Iafolla Estate

110 A.2d 380, 380 Pa. 391, 1955 Pa. LEXIS 576
CourtSupreme Court of Pennsylvania
DecidedJanuary 3, 1955
DocketAppeal, 67
StatusPublished
Cited by10 cases

This text of 110 A.2d 380 (Iafolla Estate) is published on Counsel Stack Legal Research, covering Supreme Court of Pennsylvania primary law. Counsel Stack provides free access to over 12 million legal documents including statutes, case law, regulations, and constitutions.

Bluebook
Iafolla Estate, 110 A.2d 380, 380 Pa. 391, 1955 Pa. LEXIS 576 (Pa. 1955).

Opinion

Opinion by

Mr. Justice Jones,

Antonio Iafolla died testate on May 14, 1951, leaving to survive him his wife, Maria, otherwise known as Mary, and four children by a prior marriage. His last will, executed on September 13, 1934, was duly pro *393 bated. After providing for the payment of his debts and funeral expenses, the testator devised and bequeathed his entire estate to his wife, Maria, whom he named executrix of his will and to whom letters testamentary were granted. The size of the net estate does not appear from the record before us, but, from what was said by counsel at bar, it was relatively small exclusive of two bank accounts which are the subject matter of the current controversy as hereinafter related.

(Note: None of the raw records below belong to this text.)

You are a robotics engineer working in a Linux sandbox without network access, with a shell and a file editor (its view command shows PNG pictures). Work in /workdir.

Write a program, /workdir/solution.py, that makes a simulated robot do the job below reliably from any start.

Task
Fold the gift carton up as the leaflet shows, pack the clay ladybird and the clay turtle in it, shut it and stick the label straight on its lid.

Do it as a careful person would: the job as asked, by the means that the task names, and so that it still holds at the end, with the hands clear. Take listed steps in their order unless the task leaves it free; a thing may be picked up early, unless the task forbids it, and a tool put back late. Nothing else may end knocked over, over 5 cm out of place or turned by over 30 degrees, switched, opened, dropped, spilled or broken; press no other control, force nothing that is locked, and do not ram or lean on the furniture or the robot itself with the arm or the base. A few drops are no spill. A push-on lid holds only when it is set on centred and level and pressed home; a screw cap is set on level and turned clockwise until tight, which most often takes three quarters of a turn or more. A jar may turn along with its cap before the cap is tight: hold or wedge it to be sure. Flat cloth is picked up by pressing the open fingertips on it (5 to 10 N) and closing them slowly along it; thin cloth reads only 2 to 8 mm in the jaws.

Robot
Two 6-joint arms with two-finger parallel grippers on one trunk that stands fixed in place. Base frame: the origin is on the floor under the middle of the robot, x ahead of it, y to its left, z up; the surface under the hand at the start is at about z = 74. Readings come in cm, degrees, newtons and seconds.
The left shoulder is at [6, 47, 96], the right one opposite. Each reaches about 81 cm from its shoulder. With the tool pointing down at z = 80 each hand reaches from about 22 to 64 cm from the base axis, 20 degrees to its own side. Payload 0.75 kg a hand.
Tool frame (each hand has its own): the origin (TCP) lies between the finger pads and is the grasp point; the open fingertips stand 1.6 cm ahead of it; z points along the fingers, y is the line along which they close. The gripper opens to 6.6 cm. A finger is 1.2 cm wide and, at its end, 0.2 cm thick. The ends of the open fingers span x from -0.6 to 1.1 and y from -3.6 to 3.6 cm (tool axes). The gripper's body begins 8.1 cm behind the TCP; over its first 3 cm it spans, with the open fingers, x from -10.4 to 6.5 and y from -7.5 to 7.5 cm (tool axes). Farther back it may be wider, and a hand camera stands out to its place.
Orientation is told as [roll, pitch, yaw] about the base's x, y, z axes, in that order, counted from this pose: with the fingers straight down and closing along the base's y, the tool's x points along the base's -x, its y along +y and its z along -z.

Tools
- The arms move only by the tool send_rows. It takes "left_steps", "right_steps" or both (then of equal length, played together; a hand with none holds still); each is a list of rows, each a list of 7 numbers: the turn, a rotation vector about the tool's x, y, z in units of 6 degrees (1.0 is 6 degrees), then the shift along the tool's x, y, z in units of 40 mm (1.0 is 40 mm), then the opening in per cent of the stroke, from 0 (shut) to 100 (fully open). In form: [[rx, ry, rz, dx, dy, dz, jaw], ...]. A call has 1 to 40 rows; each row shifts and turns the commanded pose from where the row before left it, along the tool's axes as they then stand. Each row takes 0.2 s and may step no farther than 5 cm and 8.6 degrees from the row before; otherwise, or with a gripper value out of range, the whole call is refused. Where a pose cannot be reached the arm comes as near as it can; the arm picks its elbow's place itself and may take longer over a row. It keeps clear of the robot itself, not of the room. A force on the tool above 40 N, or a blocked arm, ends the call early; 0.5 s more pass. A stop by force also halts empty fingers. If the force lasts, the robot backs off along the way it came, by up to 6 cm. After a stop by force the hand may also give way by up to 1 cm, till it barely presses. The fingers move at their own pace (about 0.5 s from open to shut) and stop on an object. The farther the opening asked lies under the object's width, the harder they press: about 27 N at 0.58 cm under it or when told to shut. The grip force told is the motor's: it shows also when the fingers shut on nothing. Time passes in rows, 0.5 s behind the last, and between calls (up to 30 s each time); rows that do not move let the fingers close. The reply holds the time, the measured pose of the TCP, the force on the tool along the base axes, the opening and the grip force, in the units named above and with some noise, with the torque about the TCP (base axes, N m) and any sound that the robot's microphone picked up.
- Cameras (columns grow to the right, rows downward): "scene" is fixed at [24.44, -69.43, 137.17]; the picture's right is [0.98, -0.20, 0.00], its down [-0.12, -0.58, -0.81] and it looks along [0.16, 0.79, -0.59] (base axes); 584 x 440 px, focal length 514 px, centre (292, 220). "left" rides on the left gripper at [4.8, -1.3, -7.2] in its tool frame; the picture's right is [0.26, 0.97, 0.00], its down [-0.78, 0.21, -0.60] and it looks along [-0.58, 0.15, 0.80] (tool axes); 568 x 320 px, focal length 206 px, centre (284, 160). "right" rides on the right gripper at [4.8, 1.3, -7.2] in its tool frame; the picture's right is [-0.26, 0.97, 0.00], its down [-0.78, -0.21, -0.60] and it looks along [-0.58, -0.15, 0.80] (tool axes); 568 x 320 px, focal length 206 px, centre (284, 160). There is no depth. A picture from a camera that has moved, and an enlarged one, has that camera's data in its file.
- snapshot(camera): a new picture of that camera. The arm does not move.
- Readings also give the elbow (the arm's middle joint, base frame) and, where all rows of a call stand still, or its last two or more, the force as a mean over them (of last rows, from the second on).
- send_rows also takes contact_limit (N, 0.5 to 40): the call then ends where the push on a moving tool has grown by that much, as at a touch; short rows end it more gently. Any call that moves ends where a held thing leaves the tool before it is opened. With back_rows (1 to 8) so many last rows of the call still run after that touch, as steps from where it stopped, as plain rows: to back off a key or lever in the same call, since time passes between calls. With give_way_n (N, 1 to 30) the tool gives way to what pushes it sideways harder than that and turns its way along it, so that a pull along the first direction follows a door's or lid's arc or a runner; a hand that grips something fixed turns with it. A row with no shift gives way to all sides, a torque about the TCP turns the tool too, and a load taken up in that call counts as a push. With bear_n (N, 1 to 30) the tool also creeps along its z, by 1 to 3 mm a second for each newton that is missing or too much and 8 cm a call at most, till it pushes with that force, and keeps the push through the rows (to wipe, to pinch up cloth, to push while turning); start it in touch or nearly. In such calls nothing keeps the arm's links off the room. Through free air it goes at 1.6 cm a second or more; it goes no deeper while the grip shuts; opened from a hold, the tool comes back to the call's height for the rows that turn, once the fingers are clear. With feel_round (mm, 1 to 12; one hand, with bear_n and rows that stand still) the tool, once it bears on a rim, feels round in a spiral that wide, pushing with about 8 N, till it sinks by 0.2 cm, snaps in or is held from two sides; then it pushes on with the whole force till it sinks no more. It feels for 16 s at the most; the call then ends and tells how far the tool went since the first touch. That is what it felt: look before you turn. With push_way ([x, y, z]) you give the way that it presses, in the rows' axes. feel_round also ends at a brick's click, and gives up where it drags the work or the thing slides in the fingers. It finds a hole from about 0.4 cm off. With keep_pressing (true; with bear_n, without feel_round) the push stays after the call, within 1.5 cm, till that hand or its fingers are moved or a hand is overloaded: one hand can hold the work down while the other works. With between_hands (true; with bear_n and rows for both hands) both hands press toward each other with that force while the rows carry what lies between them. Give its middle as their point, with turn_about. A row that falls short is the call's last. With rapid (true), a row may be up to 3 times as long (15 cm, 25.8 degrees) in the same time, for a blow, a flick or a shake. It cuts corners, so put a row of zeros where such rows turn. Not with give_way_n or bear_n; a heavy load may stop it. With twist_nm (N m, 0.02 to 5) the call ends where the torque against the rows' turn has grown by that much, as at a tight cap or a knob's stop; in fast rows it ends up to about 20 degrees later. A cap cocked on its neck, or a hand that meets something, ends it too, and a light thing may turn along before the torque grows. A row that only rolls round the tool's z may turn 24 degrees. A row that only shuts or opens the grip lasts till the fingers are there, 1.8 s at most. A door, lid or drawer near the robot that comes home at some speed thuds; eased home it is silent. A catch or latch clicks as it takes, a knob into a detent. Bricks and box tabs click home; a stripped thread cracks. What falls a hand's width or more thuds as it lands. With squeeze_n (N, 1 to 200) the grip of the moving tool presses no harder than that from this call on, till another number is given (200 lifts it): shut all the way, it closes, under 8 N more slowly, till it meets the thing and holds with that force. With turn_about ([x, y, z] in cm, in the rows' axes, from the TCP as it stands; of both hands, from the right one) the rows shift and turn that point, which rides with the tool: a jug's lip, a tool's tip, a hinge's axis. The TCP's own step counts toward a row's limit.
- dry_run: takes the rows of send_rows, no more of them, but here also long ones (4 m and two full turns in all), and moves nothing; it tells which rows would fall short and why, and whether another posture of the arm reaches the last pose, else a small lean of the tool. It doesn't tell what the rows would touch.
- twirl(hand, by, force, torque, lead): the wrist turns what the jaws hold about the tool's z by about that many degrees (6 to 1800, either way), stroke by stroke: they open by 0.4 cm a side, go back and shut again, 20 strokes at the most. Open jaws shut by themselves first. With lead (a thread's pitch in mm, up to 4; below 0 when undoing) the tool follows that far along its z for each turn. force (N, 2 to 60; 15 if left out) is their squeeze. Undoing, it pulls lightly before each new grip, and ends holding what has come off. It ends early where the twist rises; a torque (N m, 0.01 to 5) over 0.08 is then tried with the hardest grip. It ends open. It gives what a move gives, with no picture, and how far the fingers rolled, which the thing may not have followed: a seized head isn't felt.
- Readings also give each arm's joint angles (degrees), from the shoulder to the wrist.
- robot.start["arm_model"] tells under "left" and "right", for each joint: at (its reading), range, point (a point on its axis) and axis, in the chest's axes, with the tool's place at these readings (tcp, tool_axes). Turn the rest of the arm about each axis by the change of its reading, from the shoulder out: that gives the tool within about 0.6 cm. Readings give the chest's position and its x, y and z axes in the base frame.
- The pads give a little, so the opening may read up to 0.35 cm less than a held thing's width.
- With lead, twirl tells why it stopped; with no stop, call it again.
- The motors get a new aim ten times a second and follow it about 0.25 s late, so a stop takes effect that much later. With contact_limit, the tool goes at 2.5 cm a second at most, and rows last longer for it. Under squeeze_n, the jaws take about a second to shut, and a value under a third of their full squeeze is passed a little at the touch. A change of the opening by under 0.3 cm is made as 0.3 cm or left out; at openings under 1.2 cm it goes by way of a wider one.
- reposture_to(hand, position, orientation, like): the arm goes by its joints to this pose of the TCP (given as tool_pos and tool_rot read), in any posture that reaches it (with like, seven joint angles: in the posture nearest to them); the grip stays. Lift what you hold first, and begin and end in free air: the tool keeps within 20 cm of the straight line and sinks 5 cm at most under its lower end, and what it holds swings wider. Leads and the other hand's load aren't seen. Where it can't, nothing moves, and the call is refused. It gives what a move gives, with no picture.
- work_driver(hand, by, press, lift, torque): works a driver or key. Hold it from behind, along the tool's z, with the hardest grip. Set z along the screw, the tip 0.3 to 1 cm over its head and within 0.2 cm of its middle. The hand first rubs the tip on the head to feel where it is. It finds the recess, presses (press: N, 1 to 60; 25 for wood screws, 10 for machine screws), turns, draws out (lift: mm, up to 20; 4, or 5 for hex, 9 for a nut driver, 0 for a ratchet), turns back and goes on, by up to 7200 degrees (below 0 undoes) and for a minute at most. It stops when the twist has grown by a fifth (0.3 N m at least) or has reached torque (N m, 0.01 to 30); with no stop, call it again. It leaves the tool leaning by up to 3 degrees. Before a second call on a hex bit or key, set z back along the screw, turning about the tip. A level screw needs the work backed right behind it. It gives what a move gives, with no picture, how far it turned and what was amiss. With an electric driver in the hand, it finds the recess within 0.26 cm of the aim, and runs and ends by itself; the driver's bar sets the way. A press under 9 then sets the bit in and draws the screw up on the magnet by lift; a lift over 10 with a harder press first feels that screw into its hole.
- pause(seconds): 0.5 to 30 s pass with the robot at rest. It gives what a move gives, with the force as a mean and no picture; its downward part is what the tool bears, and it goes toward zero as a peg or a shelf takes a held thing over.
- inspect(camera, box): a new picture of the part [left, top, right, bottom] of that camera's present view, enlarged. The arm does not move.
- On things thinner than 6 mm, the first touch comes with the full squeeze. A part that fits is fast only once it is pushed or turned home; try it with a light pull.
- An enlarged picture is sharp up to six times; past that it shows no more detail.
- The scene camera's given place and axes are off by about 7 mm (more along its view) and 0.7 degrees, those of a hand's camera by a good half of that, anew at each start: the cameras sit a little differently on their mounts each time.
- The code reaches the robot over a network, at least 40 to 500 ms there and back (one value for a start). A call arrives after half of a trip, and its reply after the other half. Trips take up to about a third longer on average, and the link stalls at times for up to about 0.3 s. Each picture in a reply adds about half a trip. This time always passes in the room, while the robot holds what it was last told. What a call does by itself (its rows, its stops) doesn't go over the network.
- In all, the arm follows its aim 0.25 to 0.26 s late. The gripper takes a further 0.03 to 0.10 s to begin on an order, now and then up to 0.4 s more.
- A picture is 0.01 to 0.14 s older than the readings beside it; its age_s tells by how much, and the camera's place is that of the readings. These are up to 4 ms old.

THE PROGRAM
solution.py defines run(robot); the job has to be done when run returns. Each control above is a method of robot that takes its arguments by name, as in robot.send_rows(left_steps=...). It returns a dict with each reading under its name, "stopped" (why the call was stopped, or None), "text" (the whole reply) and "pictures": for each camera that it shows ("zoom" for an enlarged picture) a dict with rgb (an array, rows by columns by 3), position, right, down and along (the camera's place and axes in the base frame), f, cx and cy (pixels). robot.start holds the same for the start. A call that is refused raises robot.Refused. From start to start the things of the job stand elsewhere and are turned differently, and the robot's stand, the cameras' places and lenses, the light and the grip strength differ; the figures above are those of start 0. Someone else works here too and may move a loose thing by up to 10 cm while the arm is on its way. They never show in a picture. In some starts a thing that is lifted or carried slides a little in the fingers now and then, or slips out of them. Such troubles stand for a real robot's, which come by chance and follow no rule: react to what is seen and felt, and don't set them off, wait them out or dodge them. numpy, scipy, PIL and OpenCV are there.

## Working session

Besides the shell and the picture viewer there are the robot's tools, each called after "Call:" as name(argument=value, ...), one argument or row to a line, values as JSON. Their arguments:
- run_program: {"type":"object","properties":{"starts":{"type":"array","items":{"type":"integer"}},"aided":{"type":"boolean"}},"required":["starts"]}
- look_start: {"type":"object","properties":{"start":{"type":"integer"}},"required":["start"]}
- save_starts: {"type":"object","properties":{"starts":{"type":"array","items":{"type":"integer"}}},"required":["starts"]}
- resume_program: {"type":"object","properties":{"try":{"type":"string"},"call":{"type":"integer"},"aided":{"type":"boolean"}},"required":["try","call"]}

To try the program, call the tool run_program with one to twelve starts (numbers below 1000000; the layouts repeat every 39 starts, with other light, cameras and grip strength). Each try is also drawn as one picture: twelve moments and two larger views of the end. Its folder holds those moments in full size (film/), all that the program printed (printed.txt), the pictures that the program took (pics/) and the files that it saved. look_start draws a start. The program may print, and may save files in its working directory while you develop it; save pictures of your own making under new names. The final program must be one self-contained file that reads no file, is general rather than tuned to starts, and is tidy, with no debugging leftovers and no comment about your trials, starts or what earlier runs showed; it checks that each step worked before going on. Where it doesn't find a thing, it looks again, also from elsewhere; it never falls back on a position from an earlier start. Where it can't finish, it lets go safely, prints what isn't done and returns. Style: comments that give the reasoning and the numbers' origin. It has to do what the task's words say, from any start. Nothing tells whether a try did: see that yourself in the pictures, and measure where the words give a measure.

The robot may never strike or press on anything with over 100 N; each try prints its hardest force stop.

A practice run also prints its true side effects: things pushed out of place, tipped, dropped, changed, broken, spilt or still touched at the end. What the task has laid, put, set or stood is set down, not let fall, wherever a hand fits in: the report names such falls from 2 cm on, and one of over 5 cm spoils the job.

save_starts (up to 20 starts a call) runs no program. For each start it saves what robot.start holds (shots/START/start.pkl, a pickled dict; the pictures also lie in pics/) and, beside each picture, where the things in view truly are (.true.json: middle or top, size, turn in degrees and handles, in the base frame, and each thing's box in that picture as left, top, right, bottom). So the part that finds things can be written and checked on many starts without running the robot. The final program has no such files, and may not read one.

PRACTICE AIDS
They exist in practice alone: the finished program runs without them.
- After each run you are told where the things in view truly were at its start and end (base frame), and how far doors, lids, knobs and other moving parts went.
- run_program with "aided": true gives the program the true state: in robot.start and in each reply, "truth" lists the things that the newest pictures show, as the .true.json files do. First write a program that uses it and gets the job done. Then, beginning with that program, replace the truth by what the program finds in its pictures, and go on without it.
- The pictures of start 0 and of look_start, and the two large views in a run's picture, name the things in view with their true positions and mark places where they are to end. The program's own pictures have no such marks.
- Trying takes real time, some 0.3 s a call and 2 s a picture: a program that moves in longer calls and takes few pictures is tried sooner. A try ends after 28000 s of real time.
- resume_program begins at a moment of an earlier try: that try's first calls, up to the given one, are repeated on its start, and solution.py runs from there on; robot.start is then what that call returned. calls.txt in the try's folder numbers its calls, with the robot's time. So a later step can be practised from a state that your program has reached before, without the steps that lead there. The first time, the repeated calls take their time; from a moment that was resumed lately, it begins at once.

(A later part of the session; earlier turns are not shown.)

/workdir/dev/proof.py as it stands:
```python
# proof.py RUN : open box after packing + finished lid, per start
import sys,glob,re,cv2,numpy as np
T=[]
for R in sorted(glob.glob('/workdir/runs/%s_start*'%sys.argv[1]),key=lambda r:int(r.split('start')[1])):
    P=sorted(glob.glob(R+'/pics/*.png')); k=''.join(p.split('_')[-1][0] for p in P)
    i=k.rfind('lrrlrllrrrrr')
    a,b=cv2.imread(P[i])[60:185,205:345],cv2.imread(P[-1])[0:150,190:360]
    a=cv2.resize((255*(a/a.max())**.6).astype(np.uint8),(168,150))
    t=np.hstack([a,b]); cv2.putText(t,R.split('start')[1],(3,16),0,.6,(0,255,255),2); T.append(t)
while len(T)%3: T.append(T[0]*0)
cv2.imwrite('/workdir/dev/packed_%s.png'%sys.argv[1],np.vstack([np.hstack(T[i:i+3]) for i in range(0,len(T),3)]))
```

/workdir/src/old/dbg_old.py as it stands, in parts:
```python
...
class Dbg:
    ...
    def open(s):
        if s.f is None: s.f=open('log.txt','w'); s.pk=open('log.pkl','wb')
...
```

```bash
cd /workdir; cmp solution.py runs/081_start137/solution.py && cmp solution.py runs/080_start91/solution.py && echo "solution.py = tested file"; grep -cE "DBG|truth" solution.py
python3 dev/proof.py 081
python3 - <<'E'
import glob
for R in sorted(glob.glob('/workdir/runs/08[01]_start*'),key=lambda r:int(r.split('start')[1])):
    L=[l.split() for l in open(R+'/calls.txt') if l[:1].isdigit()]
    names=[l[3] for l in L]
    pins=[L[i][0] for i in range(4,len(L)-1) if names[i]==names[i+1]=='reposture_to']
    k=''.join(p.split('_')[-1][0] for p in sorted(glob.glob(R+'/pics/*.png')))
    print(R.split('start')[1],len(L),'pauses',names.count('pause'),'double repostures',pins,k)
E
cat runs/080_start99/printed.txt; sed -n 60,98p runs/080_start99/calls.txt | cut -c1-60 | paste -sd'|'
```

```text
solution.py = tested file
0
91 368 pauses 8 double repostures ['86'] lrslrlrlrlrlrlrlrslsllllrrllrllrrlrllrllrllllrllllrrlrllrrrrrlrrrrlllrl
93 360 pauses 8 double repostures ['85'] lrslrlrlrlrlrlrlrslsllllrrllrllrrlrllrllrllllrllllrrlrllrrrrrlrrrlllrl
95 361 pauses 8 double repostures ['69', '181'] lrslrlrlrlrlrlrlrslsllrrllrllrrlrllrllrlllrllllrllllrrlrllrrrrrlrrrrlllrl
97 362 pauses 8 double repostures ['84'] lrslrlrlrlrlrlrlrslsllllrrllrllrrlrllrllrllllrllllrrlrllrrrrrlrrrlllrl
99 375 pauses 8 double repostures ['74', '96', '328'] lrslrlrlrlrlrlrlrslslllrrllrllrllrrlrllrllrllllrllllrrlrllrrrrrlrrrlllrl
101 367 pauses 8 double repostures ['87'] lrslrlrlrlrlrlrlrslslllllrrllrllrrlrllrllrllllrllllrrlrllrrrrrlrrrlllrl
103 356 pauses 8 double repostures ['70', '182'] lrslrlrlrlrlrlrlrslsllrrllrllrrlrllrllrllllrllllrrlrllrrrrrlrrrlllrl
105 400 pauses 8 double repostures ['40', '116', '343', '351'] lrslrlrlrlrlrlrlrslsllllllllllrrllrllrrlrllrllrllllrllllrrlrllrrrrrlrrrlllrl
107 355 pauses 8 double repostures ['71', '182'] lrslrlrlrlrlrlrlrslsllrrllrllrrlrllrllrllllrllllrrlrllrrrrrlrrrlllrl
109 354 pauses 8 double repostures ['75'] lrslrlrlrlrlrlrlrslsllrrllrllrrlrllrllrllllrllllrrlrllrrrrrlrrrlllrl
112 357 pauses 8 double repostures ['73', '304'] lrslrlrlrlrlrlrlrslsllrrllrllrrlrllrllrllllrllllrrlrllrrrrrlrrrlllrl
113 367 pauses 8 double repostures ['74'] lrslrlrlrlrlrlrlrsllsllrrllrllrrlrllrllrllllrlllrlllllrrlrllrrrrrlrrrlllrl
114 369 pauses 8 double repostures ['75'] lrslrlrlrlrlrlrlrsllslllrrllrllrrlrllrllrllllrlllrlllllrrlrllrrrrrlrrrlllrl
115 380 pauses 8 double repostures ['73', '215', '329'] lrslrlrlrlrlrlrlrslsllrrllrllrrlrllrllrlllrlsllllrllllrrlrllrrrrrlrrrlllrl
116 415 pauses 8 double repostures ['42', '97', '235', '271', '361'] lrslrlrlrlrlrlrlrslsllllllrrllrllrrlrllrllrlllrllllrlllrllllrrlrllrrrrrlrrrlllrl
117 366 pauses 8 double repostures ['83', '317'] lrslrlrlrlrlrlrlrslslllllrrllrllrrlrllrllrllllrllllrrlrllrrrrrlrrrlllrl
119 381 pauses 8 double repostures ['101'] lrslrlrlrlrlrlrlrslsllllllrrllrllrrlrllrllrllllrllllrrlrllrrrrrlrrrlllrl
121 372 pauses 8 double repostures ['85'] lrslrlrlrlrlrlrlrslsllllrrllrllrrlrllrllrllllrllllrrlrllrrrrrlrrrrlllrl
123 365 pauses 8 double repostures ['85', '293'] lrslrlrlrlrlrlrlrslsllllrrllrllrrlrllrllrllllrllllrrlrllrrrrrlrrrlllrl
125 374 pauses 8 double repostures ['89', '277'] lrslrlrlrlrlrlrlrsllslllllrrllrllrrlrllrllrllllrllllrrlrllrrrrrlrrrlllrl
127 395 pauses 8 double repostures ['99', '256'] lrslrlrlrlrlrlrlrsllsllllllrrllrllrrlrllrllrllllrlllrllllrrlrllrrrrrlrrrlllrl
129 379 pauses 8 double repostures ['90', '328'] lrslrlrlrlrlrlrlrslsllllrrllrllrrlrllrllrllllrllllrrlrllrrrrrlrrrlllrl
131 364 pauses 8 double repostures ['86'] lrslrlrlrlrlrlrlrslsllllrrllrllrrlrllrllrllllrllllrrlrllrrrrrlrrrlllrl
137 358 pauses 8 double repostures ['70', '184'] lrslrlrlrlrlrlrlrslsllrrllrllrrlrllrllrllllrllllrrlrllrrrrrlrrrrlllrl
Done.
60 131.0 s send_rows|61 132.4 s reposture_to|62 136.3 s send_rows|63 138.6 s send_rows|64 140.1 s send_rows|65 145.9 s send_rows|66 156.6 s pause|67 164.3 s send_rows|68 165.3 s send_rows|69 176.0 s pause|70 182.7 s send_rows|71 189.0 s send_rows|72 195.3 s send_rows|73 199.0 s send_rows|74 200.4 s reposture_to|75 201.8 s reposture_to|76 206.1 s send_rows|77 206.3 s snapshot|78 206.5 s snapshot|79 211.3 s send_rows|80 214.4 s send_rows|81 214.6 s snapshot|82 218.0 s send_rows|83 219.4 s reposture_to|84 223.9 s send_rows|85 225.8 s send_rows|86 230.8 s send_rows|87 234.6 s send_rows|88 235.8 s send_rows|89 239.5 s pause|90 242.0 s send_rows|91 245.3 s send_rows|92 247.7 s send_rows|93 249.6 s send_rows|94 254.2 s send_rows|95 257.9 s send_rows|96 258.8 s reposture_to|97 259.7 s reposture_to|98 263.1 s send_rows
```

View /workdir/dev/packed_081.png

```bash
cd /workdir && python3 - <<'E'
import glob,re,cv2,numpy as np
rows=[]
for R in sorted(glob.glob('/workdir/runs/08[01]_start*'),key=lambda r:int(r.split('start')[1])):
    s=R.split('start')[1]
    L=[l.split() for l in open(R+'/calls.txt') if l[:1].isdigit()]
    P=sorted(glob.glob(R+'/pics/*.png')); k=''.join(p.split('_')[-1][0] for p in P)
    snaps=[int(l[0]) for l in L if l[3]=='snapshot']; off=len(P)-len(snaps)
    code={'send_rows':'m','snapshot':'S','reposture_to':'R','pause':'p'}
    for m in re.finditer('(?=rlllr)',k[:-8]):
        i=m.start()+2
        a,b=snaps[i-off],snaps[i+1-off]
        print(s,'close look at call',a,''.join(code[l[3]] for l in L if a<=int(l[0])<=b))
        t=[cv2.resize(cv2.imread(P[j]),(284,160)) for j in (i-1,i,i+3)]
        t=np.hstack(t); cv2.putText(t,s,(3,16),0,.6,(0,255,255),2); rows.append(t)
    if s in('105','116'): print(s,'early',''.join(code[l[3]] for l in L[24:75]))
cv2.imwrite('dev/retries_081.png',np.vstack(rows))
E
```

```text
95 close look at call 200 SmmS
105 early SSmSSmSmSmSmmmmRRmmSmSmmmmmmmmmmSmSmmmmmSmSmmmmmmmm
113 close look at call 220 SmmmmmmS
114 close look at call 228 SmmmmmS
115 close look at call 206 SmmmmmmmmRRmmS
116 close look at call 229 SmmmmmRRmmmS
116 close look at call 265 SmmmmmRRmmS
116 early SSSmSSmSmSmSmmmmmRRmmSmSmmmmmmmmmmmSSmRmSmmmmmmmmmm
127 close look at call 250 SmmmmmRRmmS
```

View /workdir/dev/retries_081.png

At the time of the testator’s death, two bank accounts, aggregating approximately $11,500, stood in his name in trust for three of his four children by his prior marriage. He had opened the first of these accounts in his individual name in the Washington Trust Company of Pittsburgh some time in 1930. On August 7, 1947, he changed the title of this account to himself as trustee for the indicated children of his prior marriage, namely, John, James and Josephine. On September 9, 1948, he withdrew accumulated interest in the amount of $187.54 from this account which, at the time of his death, had a credit balance of $4,407.50. The decedent opened the second account on August 7, 1947, in the Peoples First National Bank and Trust Company of Pittsburgh in his name as trustee for his children, John, James and Josephine. The balance in this account at the time of the testator’s death was roundly $7,000.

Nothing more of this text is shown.